Georgia’s ‘identity’ for 2013 depends on two major decisions

semerson@macon.comJanuary 2, 2013 

ORLANDO -- A few minutes after Georgia’s season ended, this time with a victory, the analysis sprung from coaches and players about what next season holds.

As Alec Ogletree sat in a chair telling reporters he was turning pro, receiver Chris Conley sat a couple of feet away, saying he hoped quarterback Aaron Murray would return.

About 15 feet away, offensive coordinator Mike Bobo admitted he didn’t know what the identity of the offense would be next year. And a few feet from him, defensive coordinator Todd Grantham had a jovial outlook despite the loss of Ogletree and many other starters. Next year will actually be fun, Grantham claimed.

“I get to yell a lot,” he said, with a smile.

Georgia began the just-completed season with a veteran defense and a concern-riddled offense. It figures to be the reverse entering 2013, although a couple of major decisions during the next two weeks will impact that.

Murray’s call on whether to go pro will dictate the course of Georgia’s offense. If he leaves, the team has confidence in Hutson Mason, who redshirted this past season. But Mason is unproven, while Murray has been rewriting the offensive record books.

“They’re a little bit different,” Bobo said of Murray and Mason. “And that’s what I’m saying, I don’t know what our identity will be. (Mason) does some things that maybe are a little bit better than Aaron, and Aaron does some things a little bit better than him. But I have confidence in both those guys.
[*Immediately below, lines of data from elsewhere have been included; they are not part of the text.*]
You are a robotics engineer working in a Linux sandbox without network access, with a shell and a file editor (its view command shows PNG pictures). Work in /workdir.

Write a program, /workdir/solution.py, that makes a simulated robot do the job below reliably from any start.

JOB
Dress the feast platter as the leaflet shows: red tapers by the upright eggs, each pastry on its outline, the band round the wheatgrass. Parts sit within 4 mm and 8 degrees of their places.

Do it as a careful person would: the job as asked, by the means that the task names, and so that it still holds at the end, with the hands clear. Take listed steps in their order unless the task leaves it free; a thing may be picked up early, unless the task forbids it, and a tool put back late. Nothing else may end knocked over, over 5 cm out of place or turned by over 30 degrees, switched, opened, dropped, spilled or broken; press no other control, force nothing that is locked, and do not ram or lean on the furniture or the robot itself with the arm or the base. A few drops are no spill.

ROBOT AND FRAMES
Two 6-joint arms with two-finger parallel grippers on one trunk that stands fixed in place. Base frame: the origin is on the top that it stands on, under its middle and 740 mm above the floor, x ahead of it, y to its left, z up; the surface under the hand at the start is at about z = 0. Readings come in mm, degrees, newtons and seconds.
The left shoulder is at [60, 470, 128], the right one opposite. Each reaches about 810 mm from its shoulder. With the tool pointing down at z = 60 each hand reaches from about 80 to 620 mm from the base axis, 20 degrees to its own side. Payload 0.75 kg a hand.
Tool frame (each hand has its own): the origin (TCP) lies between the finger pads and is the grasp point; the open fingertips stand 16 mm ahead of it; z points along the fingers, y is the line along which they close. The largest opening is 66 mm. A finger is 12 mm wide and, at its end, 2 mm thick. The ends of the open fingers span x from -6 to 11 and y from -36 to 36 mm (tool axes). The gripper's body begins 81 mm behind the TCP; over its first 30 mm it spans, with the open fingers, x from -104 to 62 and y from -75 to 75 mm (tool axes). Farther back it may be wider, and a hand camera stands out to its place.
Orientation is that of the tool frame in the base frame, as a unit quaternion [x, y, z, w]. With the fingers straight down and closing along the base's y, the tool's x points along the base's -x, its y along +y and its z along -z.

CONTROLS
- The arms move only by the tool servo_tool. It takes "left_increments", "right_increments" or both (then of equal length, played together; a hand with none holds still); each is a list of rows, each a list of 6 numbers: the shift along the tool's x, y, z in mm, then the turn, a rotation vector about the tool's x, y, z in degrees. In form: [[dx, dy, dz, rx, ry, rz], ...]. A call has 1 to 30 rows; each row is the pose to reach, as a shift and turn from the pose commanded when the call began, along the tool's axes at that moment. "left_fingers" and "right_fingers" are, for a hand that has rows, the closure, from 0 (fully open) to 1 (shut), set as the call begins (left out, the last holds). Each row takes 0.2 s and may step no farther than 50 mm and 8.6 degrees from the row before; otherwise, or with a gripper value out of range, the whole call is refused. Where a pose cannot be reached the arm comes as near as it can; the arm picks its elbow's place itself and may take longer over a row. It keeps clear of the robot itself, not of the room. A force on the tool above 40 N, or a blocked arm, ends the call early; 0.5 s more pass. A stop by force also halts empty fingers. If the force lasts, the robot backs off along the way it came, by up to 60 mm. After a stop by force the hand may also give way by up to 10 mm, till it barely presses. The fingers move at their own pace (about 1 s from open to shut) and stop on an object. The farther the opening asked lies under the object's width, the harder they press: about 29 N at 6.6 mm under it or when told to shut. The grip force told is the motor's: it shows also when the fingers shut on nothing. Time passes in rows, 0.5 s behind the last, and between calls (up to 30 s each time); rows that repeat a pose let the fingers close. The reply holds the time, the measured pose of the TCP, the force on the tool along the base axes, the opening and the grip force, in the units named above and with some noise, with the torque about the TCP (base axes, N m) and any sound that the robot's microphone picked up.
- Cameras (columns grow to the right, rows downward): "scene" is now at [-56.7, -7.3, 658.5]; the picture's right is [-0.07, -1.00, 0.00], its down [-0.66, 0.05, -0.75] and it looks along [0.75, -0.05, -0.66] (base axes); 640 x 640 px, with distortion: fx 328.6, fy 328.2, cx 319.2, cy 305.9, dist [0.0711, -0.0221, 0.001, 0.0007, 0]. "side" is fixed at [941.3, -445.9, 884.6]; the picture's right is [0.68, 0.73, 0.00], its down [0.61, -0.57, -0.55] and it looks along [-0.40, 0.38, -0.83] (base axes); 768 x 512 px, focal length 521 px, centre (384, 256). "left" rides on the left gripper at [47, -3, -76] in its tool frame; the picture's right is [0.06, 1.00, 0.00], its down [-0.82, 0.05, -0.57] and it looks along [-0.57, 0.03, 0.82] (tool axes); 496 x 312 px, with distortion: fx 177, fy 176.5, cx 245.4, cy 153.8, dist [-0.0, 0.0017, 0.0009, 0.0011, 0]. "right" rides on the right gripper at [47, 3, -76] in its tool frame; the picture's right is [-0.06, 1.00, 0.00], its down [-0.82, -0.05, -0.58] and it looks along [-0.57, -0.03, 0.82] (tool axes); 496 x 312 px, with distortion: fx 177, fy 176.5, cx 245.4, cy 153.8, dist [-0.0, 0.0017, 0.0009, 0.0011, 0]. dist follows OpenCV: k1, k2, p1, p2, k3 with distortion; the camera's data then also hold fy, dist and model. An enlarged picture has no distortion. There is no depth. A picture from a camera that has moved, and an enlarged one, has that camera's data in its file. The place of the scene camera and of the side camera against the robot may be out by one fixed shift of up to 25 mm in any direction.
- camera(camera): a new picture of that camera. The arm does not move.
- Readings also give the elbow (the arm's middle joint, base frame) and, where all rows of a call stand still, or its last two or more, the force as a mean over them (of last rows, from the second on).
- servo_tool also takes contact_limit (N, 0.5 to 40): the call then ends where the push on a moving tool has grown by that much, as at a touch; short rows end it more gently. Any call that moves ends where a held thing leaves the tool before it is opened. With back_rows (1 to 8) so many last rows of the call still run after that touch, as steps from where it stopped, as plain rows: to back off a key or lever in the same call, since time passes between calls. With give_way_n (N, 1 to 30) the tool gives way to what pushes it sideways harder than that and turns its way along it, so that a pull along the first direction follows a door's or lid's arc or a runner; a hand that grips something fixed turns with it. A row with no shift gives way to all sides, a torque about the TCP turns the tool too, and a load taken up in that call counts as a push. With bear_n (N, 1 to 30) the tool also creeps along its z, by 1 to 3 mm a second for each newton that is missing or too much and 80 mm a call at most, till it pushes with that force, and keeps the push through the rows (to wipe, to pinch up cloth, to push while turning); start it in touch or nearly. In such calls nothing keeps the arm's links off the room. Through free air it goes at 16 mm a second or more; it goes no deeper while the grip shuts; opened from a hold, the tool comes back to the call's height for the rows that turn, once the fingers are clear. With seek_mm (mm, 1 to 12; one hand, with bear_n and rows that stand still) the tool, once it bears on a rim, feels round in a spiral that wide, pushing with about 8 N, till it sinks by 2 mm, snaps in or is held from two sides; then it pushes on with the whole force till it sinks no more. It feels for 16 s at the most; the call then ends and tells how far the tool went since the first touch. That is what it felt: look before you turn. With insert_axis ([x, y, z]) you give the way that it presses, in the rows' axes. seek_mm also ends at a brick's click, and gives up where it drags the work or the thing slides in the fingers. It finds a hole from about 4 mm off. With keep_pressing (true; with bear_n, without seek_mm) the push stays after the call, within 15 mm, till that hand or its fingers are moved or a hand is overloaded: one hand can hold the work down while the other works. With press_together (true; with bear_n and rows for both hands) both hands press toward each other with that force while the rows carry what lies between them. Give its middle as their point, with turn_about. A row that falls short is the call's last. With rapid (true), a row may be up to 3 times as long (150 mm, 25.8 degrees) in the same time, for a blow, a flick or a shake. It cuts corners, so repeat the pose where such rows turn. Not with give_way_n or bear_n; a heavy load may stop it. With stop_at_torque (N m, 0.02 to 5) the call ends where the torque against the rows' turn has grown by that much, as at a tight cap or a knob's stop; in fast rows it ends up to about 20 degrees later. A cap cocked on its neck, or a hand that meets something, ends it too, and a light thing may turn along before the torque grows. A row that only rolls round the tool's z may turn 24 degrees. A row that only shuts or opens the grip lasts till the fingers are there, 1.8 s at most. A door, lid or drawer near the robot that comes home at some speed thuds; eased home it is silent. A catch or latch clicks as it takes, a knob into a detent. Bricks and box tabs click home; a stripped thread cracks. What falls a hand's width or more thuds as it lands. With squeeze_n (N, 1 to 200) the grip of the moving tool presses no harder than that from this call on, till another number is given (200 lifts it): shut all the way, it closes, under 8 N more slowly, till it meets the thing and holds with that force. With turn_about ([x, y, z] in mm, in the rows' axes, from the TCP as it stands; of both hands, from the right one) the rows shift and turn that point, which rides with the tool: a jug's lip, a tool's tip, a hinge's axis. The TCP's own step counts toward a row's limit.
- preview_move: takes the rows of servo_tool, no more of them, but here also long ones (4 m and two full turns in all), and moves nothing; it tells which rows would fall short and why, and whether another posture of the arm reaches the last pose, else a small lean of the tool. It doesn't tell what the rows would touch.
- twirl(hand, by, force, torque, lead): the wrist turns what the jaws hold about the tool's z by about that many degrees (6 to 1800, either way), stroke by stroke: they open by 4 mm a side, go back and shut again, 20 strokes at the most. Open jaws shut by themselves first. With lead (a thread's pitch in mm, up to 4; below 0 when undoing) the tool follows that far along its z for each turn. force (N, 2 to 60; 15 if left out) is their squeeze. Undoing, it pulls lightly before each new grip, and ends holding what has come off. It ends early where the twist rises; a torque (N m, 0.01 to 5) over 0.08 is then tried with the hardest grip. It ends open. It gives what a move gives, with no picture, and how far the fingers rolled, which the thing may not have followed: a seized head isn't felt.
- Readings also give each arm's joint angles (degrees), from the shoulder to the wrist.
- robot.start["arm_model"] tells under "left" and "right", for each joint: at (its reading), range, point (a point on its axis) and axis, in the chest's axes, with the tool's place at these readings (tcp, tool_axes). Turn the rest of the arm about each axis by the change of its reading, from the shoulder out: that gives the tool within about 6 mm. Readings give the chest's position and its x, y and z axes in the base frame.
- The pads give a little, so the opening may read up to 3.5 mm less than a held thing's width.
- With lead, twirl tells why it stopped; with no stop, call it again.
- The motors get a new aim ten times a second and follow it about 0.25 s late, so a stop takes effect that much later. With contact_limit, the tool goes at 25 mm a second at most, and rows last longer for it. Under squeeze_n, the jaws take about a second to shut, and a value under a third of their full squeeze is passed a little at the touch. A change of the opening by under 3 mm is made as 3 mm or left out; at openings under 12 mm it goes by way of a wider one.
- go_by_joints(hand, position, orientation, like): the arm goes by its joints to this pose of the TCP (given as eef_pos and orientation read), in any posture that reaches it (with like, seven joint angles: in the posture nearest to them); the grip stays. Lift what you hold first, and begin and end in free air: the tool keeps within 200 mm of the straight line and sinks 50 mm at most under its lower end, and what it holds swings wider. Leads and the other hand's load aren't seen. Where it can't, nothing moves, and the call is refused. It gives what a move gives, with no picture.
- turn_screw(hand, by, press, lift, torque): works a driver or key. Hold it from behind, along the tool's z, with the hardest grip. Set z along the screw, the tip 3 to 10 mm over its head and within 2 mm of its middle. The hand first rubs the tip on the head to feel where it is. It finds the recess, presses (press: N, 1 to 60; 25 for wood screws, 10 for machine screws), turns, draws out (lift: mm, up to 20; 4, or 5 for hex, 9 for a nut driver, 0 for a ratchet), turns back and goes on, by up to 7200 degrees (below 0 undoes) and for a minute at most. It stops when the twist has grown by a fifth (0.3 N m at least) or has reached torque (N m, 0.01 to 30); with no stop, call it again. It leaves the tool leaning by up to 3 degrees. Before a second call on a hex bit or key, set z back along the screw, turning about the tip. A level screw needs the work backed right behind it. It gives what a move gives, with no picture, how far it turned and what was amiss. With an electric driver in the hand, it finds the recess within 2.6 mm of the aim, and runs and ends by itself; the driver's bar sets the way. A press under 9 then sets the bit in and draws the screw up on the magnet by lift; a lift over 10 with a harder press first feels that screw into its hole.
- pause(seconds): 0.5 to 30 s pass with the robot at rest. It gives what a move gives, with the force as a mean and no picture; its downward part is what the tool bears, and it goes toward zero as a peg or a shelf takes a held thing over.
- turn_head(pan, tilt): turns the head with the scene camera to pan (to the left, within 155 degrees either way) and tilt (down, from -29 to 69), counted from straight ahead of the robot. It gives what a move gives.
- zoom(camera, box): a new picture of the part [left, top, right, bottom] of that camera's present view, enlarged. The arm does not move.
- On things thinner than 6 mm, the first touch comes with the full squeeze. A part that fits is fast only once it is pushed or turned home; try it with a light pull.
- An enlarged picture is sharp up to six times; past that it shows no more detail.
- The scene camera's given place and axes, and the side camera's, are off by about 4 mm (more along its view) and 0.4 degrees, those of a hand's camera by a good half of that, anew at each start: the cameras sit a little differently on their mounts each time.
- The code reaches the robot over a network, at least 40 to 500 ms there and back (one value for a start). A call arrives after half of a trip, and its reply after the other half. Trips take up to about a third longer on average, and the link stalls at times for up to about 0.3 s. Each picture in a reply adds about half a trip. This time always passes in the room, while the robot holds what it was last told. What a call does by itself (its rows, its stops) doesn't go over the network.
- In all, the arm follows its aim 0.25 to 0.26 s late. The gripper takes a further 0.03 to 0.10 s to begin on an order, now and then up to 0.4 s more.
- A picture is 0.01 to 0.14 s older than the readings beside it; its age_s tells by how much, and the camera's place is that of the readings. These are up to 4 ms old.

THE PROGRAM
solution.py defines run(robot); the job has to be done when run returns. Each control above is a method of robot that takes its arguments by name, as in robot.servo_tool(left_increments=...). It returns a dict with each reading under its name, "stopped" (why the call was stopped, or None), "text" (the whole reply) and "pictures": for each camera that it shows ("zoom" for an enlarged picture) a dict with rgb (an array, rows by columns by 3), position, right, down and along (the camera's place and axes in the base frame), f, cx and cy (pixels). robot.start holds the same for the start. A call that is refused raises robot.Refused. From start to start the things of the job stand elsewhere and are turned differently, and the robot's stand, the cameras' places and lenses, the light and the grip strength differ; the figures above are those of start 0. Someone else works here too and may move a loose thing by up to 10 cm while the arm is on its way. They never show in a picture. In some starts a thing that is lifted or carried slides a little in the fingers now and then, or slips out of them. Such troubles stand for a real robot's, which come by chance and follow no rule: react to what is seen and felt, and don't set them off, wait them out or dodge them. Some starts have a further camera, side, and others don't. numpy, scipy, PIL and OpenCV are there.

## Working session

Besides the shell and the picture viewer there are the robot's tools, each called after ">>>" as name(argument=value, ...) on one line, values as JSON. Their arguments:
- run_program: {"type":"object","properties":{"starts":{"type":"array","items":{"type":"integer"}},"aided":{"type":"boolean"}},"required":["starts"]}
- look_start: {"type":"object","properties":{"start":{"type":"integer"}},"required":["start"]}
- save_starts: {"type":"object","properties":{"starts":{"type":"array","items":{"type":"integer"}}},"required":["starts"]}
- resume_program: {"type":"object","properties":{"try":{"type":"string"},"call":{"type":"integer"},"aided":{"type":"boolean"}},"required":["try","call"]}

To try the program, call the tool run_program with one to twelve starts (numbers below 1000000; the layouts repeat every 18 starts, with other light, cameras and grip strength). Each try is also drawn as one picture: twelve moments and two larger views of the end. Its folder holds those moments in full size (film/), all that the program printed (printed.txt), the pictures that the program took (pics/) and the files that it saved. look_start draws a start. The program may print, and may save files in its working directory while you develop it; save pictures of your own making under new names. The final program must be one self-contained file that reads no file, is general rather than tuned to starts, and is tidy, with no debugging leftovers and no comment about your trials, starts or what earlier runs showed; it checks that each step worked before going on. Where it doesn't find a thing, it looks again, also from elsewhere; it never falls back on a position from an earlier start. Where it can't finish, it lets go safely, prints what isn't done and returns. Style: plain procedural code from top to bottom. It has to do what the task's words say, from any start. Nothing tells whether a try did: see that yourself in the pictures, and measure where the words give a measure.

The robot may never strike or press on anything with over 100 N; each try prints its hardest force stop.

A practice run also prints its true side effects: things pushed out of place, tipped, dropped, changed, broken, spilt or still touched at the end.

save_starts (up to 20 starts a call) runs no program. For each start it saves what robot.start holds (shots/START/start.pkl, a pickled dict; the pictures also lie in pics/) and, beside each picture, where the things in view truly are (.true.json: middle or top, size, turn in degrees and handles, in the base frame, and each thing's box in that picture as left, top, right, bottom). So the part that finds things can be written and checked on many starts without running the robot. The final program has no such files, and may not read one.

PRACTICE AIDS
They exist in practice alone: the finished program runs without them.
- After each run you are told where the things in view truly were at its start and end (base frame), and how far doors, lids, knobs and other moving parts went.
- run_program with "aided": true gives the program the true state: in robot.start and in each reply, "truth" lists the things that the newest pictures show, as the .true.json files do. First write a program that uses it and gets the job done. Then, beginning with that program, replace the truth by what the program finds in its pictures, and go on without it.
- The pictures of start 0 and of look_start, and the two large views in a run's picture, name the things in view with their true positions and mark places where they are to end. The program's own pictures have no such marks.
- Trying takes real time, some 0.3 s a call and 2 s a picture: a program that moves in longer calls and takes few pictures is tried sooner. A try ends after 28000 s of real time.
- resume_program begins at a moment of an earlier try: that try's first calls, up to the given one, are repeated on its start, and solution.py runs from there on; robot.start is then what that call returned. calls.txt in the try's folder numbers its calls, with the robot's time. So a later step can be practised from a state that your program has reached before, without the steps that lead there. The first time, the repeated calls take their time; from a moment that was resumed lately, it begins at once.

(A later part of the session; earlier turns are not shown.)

And that’s just something we’ll talk about with Aaron later on this week.”

The rest of the offense will feature familiar faces. Tailbacks Todd Gurley and Keith Marshall are coming off sterling freshman seasons, so there will still be star power on offense even if Murray departs.

Bobo said he had a message for Gurley after Tuesday’s game.

“The thing I said to him after the game, ‘You had a great year, but you have a chance to be great. And let’s go to work.’ I have no doubt that those two games will respond in the offseason. I think they will only improve,” Bobo said.

The offensive line doesn’t lose anybody, but it will still have to improve after an uneven season. The receiving corps loses starters Tavarres King and Marlon Brown (who missed the latter half of the season after knee surgery). But the return of Michael Bennett from knee surgery, the presence of Malcolm Mitchell and Chris Conley and the performance of Justin Scott-Wesley in the bowl are encouraging.

“You gotta feel good about the guys coming back. You gotta feel good about guys like Justin Scott-Wesley, making great plays,” Bobo said. “Any time young guys can play well and have success, that’s only going to lead to more confidence for them heading into next year.”

Conley also said the team would have faith in Mason.

“Absolutely. Hutson’s a baller. And I know he’ll be ready,” Conley said.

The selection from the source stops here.